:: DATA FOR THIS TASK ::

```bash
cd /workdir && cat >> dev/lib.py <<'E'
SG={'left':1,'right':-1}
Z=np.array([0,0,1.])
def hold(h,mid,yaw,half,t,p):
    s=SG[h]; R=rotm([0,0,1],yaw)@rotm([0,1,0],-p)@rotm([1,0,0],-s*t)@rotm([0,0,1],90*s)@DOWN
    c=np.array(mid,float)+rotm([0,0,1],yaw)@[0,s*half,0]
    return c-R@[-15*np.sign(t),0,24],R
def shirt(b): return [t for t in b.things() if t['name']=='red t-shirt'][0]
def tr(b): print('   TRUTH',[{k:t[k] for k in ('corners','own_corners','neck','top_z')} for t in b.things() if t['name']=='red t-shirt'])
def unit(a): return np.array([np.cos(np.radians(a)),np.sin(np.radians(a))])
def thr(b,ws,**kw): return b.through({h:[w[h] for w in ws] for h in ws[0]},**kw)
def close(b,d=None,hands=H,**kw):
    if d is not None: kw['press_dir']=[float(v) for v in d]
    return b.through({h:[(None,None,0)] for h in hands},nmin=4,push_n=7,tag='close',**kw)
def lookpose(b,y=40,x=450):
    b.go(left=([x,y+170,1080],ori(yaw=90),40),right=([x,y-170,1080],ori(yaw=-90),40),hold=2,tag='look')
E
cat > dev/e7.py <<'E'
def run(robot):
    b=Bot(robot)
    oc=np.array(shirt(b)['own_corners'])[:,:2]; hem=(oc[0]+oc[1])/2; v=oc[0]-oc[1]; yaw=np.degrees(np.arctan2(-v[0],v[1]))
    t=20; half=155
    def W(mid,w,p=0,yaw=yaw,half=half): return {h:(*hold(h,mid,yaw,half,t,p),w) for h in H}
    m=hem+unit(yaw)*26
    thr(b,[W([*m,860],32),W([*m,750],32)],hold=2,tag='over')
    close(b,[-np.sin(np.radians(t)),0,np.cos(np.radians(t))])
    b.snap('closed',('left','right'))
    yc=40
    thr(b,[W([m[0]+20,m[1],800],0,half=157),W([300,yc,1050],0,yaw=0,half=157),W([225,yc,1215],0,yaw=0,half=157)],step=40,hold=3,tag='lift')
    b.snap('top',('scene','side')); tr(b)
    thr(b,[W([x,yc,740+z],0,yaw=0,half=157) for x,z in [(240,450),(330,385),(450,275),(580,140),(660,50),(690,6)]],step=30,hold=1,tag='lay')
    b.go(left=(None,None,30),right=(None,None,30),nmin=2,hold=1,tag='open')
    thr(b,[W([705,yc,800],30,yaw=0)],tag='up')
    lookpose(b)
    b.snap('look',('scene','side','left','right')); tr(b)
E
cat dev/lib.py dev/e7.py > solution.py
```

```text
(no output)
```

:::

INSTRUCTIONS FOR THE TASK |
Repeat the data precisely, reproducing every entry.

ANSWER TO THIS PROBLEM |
```bash
cd /workdir && cat >> dev/lib.py <<'E'
SG={'left':1,'right':-1}
Z=np.array([0,0,1.])
def hold(h,mid,yaw,half,t,p):
    s=SG[h]; R=rotm([0,0,1],yaw)@rotm([0,1,0],-p)@rotm([1,0,0],-s*t)@rotm([0,0,1],90*s)@DOWN
    c=np.array(mid,float)+rotm([0,0,1],yaw)@[0,s*half,0]
    return c-R@[-15*np.sign(t),0,24],R
def shirt(b): return [t for t in b.things() if t['name']=='red t-shirt'][0]
def tr(b): print('   TRUTH',[{k:t[k] for k in ('corners','own_corners','neck','top_z')} for t in b.things() if t['name']=='red t-shirt'])
def unit(a): return np.array([np.cos(np.radians(a)),np.sin(np.radians(a))])
def thr(b,ws,**kw): return b.through({h:[w[h] for w in ws] for h in ws[0]},**kw)
def close(b,d=None,hands=H,**kw):
    if d is not None: kw['press_dir']=[float(v) for v in d]
    return b.through({h:[(None,None,0)] for h in hands},nmin=4,push_n=7,tag='close',**kw)
def lookpose(b,y=40,x=450):
    b.go(left=([x,y+170,1080],ori(yaw=90),40),right=([x,y-170,1080],ori(yaw=-90),40),hold=2,tag='look')
E
cat > dev/e7.py <<'E'
def run(robot):
    b=Bot(robot)
    oc=np.array(shirt(b)['own_corners'])[:,:2]; hem=(oc[0]+oc[1])/2; v=oc[0]-oc[1]; yaw=np.degrees(np.arctan2(-v[0],v[1]))
    t=20; half=155
    def W(mid,w,p=0,yaw=yaw,half=half): return {h:(*hold(h,mid,yaw,half,t,p),w) for h in H}
    m=hem+unit(yaw)*26
    thr(b,[W([*m,860],32),W([*m,750],32)],hold=2,tag='over')
    close(b,[-np.sin(np.radians(t)),0,np.cos(np.radians(t))])
    b.snap('closed',('left','right'))
    yc=40
    thr(b,[W([m[0]+20,m[1],800],0,half=157),W([300,yc,1050],0,yaw=0,half=157),W([225,yc,1215],0,yaw=0,half=157)],step=40,hold=3,tag='lift')
    b.snap('top',('scene','side')); tr(b)
    thr(b,[W([x,yc,740+z],0,yaw=0,half=157) for x,z in [(240,450),(330,385),(450,275),(580,140),(660,50),(690,6)]],step=30,hold=1,tag='lay')
    b.go(left=(None,None,30),right=(None,None,30),nmin=2,hold=1,tag='open')
    thr(b,[W([705,yc,800],30,yaw=0)],tag='up')
    lookpose(b)
    b.snap('look',('scene','side','left','right')); tr(b)
E
cat dev/lib.py dev/e7.py > solution.py
```

```text
(no output)
```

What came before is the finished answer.